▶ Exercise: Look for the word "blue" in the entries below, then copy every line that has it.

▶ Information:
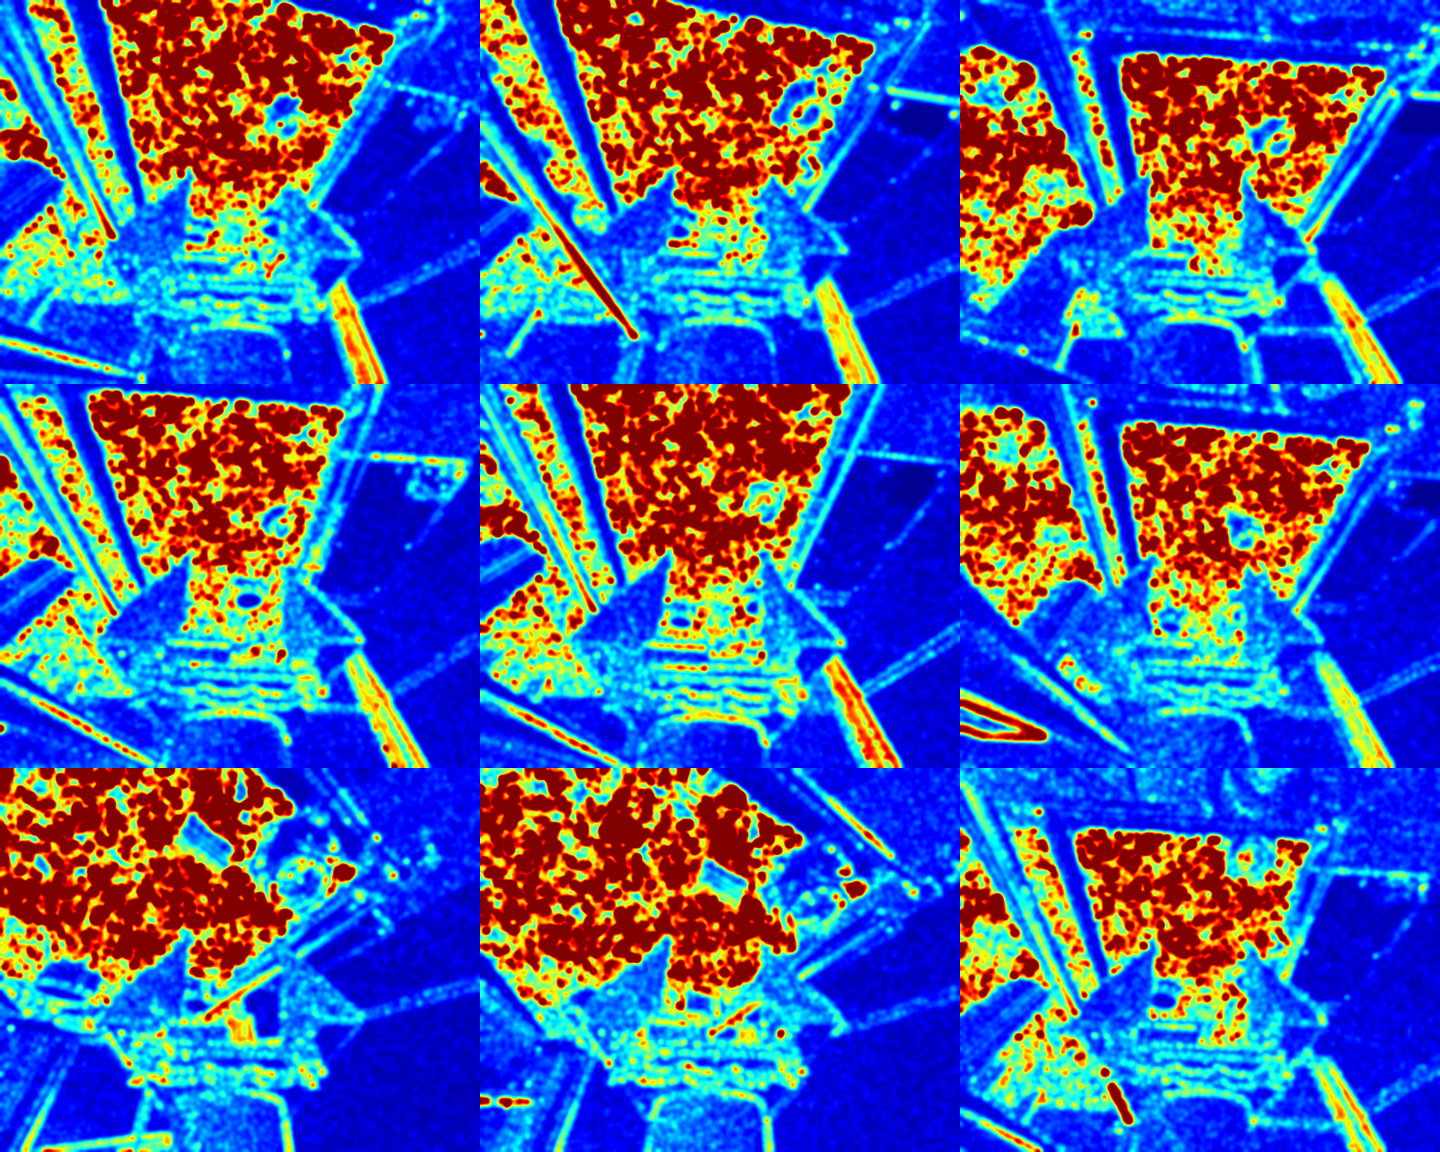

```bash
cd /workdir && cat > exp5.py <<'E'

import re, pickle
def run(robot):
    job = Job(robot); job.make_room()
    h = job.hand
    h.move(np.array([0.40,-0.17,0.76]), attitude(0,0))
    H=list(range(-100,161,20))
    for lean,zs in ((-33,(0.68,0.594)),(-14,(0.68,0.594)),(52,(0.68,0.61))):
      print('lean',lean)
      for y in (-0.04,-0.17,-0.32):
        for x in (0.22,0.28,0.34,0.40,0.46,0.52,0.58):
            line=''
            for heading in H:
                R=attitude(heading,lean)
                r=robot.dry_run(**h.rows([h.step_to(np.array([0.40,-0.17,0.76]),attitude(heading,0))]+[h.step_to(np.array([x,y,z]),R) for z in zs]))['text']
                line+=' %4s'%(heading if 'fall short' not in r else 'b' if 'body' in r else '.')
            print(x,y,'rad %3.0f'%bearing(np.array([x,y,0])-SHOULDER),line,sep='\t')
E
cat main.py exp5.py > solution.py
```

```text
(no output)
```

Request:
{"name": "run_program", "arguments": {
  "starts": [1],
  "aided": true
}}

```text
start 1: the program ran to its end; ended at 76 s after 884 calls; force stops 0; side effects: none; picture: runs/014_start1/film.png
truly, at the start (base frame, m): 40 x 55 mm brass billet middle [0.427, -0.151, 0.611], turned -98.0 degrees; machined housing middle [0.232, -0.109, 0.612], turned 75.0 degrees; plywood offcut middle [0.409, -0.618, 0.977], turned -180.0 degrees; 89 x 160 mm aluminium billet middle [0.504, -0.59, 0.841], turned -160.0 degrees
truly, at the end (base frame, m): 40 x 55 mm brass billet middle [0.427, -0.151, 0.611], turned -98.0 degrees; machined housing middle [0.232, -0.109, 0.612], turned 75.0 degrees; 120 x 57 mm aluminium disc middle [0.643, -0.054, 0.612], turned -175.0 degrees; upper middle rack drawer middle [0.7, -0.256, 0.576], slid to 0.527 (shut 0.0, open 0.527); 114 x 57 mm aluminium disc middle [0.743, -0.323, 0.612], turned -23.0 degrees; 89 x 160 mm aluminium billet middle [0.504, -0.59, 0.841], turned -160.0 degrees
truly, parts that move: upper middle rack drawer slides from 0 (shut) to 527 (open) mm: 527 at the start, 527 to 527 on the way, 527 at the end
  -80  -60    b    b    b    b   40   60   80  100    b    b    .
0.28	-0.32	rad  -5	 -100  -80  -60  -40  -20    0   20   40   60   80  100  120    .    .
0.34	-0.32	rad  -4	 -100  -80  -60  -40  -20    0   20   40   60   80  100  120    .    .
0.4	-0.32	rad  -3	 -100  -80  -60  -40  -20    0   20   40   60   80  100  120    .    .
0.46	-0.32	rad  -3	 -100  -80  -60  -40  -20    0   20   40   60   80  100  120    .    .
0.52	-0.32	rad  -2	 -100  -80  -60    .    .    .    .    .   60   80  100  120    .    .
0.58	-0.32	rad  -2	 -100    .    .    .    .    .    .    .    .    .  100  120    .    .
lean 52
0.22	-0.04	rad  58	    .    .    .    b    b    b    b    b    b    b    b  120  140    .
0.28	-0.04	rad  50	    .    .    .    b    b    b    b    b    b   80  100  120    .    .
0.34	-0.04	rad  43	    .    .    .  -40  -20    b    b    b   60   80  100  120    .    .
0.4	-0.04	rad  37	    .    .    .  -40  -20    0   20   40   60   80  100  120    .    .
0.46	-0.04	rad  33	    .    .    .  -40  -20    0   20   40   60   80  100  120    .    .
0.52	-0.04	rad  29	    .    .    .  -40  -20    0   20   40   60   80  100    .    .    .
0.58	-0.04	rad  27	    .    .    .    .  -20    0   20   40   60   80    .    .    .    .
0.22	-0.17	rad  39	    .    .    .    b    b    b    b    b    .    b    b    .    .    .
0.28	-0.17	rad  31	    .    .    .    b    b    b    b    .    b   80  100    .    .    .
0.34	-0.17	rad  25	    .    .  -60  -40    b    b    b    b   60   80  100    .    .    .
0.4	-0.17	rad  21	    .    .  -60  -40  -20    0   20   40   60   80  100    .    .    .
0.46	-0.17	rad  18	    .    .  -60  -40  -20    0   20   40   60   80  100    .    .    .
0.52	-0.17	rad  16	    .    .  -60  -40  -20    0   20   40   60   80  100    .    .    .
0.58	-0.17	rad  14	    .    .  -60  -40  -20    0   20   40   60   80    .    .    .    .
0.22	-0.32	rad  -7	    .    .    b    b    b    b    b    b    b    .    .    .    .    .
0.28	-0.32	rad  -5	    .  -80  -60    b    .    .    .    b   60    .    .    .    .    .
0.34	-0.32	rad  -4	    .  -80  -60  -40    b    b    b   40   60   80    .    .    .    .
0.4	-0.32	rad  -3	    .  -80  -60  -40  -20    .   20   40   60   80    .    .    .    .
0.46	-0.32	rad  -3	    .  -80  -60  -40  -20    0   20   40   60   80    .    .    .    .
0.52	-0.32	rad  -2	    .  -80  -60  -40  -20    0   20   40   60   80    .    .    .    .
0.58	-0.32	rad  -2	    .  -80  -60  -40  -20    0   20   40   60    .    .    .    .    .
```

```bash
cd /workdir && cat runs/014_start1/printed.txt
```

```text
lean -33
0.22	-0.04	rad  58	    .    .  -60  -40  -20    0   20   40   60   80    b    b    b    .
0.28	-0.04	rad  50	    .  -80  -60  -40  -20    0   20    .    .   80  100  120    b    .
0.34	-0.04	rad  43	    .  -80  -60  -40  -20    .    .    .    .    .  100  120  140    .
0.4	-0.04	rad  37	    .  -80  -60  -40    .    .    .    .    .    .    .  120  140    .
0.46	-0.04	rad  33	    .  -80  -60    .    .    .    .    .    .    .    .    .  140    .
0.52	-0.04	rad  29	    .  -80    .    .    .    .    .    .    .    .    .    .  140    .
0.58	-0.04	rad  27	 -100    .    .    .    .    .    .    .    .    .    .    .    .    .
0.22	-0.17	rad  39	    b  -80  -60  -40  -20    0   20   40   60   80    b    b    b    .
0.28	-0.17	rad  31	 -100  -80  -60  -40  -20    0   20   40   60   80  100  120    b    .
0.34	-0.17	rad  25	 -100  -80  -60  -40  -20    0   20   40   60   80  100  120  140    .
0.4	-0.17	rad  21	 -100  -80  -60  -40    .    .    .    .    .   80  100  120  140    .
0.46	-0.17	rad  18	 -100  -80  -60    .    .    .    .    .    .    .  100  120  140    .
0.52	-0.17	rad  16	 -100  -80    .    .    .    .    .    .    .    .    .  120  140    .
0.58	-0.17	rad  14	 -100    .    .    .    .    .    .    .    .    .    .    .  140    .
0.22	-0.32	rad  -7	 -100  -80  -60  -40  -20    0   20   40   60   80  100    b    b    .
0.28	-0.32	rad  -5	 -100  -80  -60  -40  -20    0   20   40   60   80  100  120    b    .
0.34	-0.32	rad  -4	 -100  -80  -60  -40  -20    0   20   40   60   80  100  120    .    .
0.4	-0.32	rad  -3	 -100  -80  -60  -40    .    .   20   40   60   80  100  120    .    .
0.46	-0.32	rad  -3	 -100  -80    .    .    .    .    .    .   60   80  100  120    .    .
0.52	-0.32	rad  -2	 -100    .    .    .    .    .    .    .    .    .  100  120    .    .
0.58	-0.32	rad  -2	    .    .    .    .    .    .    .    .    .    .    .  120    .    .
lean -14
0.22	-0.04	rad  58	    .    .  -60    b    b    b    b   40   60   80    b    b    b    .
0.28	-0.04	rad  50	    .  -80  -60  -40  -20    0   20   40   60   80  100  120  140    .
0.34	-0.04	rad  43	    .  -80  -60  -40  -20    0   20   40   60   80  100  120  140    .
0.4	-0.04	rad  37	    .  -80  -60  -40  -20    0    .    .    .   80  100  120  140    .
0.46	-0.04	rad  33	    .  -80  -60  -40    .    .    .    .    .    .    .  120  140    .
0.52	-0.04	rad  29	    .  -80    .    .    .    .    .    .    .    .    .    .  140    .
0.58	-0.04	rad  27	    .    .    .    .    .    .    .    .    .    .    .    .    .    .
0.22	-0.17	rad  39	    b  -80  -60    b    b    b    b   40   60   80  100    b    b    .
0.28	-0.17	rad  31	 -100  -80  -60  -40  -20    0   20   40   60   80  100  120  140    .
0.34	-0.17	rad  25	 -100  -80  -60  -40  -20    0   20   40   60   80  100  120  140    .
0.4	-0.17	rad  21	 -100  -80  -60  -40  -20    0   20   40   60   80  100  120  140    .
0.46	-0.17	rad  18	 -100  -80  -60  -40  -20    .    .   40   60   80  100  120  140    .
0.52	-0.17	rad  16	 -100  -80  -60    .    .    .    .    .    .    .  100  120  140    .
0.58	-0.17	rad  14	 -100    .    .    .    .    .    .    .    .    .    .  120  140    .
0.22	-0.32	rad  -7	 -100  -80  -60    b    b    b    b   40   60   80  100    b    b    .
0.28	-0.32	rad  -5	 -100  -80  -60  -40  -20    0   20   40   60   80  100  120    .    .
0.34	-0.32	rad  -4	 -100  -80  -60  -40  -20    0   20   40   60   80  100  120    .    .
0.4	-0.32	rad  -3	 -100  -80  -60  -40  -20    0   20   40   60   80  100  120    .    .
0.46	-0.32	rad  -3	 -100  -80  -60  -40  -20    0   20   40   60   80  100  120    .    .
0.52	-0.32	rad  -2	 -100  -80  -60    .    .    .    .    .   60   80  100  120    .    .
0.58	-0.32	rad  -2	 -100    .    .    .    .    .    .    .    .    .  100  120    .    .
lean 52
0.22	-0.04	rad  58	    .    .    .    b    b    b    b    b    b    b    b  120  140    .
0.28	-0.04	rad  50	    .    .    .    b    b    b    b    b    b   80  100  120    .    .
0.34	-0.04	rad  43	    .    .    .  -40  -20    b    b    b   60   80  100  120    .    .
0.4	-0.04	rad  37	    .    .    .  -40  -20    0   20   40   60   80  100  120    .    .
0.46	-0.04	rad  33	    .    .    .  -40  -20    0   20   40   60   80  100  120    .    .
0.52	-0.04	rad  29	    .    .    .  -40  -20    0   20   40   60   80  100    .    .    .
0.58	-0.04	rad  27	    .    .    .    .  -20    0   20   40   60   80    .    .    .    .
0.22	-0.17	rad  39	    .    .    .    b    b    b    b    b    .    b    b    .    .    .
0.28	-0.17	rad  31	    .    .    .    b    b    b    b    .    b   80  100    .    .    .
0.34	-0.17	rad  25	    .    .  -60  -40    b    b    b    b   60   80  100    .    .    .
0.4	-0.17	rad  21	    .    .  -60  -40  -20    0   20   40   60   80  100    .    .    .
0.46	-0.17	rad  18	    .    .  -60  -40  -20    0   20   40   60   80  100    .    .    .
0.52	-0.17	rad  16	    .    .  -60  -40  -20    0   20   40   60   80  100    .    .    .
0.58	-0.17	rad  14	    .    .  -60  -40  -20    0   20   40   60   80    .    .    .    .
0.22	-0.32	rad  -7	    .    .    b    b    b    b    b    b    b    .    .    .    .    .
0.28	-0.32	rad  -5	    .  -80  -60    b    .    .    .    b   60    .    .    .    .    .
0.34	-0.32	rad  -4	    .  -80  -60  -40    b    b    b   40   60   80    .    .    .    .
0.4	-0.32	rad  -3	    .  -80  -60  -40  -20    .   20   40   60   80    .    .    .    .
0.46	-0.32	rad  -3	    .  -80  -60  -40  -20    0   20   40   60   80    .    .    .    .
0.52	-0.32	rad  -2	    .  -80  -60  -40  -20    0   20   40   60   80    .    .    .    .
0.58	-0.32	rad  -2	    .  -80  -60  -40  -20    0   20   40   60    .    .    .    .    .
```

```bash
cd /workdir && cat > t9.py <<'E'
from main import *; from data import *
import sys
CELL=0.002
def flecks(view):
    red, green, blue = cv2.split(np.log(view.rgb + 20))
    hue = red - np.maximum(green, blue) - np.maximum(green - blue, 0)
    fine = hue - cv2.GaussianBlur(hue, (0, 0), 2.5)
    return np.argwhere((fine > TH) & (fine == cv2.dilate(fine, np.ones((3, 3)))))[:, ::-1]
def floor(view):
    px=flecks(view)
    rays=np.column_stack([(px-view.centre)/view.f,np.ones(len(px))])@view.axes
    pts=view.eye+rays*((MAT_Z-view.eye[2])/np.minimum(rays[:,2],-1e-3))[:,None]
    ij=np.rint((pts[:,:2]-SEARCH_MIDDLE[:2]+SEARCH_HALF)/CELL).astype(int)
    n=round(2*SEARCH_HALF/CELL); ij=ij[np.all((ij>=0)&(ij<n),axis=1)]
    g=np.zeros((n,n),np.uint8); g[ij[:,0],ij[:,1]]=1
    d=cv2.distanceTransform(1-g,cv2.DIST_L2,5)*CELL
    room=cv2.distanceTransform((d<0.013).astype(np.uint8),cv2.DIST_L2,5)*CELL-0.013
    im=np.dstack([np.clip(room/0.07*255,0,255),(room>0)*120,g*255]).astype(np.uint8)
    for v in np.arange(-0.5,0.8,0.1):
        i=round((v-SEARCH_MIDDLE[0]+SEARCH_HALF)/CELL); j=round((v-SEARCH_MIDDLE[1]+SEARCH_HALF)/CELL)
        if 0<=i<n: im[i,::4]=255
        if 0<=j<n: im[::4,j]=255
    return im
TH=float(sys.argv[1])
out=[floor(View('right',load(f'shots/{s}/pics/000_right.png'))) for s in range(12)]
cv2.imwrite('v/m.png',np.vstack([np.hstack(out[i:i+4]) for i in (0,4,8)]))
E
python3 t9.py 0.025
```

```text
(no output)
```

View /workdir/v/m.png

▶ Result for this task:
    red, green, blue = cv2.split(np.log(view.rgb + 20))
    hue = red - np.maximum(green, blue) - np.maximum(green - blue, 0)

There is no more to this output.